Only four years ago, it was a challenge for Brett Hall to get out of bed, let alone leave his home.
The then 16-year-old had trouble making friends, lacked the confidence to go out, and was often anxious, lonely and isolated.
Brett was living with a new diagnosis of autism spectrum disorder (ASD) and significant anxiety due to gender dysphoria – the distress caused by a mismatch between his biological sex and his gender identity.
“I was often lonely, I didn’t have friends, it was very hard for me at school, I was dealing with a lot with gender dysphoria,” said Brett, 20, a trans man of Kingswood, South Australia.
But today, thanks to his own determination, his caring family and a range of supports funded through the NDIS, Brett has a new circle of friends, is out and about in his community, and is feeling more positive about his identity, his life and his future.

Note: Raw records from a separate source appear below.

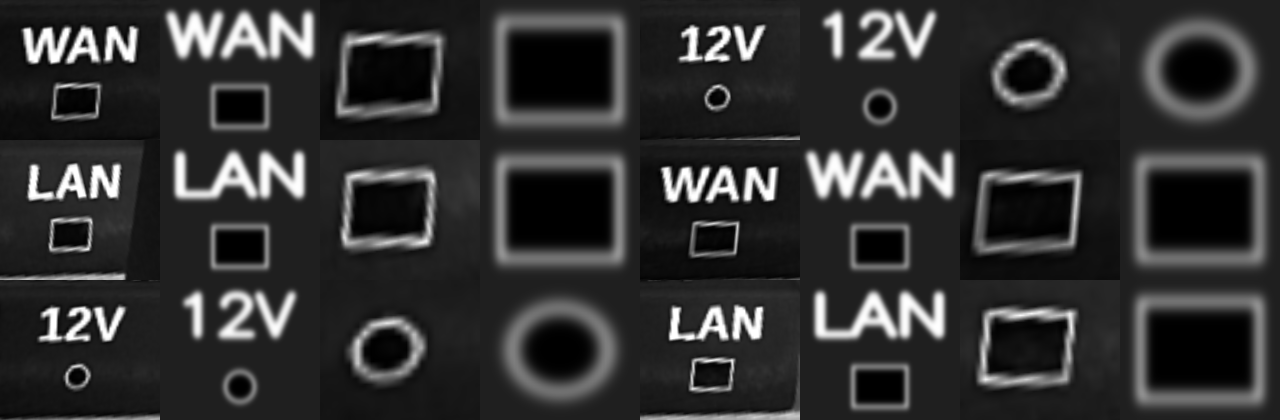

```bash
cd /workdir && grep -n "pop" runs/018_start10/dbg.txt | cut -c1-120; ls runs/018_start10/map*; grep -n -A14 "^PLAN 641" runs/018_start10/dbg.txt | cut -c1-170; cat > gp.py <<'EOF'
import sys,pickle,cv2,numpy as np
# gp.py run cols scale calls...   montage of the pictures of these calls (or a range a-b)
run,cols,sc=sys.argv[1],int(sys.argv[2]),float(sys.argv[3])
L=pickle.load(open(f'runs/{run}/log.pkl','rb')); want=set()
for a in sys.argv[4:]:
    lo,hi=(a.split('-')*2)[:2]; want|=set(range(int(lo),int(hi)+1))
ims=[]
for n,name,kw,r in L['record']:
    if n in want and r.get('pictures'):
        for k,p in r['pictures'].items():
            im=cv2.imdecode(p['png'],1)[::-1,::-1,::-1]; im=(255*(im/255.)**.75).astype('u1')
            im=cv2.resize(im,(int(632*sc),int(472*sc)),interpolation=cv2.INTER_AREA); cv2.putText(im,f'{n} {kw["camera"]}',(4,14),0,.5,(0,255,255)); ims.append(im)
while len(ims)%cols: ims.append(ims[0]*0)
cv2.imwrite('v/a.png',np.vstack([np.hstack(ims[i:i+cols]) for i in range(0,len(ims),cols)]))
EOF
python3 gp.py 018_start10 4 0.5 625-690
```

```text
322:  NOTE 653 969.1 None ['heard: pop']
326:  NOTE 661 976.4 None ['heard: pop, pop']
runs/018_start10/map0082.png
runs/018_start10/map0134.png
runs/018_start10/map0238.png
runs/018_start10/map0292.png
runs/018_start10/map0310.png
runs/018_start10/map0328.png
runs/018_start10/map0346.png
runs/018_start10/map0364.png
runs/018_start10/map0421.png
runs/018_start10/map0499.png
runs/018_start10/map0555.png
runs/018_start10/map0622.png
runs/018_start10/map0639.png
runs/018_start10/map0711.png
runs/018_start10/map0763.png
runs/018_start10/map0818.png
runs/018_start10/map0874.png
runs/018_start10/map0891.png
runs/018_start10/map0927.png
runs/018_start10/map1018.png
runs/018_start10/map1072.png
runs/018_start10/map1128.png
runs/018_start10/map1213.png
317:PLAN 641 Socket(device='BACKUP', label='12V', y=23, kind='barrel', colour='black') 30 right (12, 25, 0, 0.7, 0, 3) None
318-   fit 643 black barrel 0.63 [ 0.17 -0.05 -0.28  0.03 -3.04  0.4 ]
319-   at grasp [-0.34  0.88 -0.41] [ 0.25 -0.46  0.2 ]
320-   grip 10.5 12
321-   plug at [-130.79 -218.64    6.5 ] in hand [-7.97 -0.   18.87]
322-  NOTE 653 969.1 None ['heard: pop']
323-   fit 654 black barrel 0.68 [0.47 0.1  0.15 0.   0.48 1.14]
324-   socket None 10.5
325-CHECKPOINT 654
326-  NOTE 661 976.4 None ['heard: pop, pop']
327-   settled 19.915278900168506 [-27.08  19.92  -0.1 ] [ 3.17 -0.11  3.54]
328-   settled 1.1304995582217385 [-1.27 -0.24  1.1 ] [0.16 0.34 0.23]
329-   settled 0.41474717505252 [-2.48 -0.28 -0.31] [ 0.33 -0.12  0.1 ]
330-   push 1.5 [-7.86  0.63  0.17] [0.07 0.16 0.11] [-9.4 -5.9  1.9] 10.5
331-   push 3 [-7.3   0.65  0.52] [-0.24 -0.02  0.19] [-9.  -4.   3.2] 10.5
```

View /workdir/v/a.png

“The NDIS has been really good for me, it’s put me in touch with people who have helped expand my social skills and confidence in myself,” he said.
Brett wants to share his story to help raise awareness of the challenges faced by people like himself.
“I think it’s important to raise awareness but also it gives people who are affected by it a chance to speak up and be able to go ‘OK, this is me, I’m like this person’,” he said.
Brett has a message for other young trans and gender diverse people.
“I would probably say, you’ve got all the time in the world, you can learn to love yourself, just be yourself,” he said.
Brett is now a proud member of the LGBTIQA+ community, enjoys socialising and sometimes going out for coffee, and is busy learning new life skills.
He attends Autism SA’s Next Step program, funded through the NDIS School Leaver Employment Support program, which helps him to build skills through a range of workshops and activities.
Brett has gained enough confidence to travel independently to attend the program. He hopes to start a university foundational studies course next year.
“I’m feeling like I’m doing pretty well now,” said Brett, who also lives with significant health problems and pain caused by Crohn’s disease and low muscle tone.
“I’ve made friends with people through the Next Step program and I feel like I’m able to connect with them. I’m a lot more confident and a lot less lonely than I used to be, though I do still have my down days. Gender dysphoria doesn’t disappear so I think we can expect those days every so often, but I’m looking forward to starting Uni.”
Brett and his father Jason Hall believe a key part to Brett’s newfound confidence is support from people with lived experience of gender diversity.
NDIS support workers from within the LGBTIQA+ community have helped Brett on his trans journey.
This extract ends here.